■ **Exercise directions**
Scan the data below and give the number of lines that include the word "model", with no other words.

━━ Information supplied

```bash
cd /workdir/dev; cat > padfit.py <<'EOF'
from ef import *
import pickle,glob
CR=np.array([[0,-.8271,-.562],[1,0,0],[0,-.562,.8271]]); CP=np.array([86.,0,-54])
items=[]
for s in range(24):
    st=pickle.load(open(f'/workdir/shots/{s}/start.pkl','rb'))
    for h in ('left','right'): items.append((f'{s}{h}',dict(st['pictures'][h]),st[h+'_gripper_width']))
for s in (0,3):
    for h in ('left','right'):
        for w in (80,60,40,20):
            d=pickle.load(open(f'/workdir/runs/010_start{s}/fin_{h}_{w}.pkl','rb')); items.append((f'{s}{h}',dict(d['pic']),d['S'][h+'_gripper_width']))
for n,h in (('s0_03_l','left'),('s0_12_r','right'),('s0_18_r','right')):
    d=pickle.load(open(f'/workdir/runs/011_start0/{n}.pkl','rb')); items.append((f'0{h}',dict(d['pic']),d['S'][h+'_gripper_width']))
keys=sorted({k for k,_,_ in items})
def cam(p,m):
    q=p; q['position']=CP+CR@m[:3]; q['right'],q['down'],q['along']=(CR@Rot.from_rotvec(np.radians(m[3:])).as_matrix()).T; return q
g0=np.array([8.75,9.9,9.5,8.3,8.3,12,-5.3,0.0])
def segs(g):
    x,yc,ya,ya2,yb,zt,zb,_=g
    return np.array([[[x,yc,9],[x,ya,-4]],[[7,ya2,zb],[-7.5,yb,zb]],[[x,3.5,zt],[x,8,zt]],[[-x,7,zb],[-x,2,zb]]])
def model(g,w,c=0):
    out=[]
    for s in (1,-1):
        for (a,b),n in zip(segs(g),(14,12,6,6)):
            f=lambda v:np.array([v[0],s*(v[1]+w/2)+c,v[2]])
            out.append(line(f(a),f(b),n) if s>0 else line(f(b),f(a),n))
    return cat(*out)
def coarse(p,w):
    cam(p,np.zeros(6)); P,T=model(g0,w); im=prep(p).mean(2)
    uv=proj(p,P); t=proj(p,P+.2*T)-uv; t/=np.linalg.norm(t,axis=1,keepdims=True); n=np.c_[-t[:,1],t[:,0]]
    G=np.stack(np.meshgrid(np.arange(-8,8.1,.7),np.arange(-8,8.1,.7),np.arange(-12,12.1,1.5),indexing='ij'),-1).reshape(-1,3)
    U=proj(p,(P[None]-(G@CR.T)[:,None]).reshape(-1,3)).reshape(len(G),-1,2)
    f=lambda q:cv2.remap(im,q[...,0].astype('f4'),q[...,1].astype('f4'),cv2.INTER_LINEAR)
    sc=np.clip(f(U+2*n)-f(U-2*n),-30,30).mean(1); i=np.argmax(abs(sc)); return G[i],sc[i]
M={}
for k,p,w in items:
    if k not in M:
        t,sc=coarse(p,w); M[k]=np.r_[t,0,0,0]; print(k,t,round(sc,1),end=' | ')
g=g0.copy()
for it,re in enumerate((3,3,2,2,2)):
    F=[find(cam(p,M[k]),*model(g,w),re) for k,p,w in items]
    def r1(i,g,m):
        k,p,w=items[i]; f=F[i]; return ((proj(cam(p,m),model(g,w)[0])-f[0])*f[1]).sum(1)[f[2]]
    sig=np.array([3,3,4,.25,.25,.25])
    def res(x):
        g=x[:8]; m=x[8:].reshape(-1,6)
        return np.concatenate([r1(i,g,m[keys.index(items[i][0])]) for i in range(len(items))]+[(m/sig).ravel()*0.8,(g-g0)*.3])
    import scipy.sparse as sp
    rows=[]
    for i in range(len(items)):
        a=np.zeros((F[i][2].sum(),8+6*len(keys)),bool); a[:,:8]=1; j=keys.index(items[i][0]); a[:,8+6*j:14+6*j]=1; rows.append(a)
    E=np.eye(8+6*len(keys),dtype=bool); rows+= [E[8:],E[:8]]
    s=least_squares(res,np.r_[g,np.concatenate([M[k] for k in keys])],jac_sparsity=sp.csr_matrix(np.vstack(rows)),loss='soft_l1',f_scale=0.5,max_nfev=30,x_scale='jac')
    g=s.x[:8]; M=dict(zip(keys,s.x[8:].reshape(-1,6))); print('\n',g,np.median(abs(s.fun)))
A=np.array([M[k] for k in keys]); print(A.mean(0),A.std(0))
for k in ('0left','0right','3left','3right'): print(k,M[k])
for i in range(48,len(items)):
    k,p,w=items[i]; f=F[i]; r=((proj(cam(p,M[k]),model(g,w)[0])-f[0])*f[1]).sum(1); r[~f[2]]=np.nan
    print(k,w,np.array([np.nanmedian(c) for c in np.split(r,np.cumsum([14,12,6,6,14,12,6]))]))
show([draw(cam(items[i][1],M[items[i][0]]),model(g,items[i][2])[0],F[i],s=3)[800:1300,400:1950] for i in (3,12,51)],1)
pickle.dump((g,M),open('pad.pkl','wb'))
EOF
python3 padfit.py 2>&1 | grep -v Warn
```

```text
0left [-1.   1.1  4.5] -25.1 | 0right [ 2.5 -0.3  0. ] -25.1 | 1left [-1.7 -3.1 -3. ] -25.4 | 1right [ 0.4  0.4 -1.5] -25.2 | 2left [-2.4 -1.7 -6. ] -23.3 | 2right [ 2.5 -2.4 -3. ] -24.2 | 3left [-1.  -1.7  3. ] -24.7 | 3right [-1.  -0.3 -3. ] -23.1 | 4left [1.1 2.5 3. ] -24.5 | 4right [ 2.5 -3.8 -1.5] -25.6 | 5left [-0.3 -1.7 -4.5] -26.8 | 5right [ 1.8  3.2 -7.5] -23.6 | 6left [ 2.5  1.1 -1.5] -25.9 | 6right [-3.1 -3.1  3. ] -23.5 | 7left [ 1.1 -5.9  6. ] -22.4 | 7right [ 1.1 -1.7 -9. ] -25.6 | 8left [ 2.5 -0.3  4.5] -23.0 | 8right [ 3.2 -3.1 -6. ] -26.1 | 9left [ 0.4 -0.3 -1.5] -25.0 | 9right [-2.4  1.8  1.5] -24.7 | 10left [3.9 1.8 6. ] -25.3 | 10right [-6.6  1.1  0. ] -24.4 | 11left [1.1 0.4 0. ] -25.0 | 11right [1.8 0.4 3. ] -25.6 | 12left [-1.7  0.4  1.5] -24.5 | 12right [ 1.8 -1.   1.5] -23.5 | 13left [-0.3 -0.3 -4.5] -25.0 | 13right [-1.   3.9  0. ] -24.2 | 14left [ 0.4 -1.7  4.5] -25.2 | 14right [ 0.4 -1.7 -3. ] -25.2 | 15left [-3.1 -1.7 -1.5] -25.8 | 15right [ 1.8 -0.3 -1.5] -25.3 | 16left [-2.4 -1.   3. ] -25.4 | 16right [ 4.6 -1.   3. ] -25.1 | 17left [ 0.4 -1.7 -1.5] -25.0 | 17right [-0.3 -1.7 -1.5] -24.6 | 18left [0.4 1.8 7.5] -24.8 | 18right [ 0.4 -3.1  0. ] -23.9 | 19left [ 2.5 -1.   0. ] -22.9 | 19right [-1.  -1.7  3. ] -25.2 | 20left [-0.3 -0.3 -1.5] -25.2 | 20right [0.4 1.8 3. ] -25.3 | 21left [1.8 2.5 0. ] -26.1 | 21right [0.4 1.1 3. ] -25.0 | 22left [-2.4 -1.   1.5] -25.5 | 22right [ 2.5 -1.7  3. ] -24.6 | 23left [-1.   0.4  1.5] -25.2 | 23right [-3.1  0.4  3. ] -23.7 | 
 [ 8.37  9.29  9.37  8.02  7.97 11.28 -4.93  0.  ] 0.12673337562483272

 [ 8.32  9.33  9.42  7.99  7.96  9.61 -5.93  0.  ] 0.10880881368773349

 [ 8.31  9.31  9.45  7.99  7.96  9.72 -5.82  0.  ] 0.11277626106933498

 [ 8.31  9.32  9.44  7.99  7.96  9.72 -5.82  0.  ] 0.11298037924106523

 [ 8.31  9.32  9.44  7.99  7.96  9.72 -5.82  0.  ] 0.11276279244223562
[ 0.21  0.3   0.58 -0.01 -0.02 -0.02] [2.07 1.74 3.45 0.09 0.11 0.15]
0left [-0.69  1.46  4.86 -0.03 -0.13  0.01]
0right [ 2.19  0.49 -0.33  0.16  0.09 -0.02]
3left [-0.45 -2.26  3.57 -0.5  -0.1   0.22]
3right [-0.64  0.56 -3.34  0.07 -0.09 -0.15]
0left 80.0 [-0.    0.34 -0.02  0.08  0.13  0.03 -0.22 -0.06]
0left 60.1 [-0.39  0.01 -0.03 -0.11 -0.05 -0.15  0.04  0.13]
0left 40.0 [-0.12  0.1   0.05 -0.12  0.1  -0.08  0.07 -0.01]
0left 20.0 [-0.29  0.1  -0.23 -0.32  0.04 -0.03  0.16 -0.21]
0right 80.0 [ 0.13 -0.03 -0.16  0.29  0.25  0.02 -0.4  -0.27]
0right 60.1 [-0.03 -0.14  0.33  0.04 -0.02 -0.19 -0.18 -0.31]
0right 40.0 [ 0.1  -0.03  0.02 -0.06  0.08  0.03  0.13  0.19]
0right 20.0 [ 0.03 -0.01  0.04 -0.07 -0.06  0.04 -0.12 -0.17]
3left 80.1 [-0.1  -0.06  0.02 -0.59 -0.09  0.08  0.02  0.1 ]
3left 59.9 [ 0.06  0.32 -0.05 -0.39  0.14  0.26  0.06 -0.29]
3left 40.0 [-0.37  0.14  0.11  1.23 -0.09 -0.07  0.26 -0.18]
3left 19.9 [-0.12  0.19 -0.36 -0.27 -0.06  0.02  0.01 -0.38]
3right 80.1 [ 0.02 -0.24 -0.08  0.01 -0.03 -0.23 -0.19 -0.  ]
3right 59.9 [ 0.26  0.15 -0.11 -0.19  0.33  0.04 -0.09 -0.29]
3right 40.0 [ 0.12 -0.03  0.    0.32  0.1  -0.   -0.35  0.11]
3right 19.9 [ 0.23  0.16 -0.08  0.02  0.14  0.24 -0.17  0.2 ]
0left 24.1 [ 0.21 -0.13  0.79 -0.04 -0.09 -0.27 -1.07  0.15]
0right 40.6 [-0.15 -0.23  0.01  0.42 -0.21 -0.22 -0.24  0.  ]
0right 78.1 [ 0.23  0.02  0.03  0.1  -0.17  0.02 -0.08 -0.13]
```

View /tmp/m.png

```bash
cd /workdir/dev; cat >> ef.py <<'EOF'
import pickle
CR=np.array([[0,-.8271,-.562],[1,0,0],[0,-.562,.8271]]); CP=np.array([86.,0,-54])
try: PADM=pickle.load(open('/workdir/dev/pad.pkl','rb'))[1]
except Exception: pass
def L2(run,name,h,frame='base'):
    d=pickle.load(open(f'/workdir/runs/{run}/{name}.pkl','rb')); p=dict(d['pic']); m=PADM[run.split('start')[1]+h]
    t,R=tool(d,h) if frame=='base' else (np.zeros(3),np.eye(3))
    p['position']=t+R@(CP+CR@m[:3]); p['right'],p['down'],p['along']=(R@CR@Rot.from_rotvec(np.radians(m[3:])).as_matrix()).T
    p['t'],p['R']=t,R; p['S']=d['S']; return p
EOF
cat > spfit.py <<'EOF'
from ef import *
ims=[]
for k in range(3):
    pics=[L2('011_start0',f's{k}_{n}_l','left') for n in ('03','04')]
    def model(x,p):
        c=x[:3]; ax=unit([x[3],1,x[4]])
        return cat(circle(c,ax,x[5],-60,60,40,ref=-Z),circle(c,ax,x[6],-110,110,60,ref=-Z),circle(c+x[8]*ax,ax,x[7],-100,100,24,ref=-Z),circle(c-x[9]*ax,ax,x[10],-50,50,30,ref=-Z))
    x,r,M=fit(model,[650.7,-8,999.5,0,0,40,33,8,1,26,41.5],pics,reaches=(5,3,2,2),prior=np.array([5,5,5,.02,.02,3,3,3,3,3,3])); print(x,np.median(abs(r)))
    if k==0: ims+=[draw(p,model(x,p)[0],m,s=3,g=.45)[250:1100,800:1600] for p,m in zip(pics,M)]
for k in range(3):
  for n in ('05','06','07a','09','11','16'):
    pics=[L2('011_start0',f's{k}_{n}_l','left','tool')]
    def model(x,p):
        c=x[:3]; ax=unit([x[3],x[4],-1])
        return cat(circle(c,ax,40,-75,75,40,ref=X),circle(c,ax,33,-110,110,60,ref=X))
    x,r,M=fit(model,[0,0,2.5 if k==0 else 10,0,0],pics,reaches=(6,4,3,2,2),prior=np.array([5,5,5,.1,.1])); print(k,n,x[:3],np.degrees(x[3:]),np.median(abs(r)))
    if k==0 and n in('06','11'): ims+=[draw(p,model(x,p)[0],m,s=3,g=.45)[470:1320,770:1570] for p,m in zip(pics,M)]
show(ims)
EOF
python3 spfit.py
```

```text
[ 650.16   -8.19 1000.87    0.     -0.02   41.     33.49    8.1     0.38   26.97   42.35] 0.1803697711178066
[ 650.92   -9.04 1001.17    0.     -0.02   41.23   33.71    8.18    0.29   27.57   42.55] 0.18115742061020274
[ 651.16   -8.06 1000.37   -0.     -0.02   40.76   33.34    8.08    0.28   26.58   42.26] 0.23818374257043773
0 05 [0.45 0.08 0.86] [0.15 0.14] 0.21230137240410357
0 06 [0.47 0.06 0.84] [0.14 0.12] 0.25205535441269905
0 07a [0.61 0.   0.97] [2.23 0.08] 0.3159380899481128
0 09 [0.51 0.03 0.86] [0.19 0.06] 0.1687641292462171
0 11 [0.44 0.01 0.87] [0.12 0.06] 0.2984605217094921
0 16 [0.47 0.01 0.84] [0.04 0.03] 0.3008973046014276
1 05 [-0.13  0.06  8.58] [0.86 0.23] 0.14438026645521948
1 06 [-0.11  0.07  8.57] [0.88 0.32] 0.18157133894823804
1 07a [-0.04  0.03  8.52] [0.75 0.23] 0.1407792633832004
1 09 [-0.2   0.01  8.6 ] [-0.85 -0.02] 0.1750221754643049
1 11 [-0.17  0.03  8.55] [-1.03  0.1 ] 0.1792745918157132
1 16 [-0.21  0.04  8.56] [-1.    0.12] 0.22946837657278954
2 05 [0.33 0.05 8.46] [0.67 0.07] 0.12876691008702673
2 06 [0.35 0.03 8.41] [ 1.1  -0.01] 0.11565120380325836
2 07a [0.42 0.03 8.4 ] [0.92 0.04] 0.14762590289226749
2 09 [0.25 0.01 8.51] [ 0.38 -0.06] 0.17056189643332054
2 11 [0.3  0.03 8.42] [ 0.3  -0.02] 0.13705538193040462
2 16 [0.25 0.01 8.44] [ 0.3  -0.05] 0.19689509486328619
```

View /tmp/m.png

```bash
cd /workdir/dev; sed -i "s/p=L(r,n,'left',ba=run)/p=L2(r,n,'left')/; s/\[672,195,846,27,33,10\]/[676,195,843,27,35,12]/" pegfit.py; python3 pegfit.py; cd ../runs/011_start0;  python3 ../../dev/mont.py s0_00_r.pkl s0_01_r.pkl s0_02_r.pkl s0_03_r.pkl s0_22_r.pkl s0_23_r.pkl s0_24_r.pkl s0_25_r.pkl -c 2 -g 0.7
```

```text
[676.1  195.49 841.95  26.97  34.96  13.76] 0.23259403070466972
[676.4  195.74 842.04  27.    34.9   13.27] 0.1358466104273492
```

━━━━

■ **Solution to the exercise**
12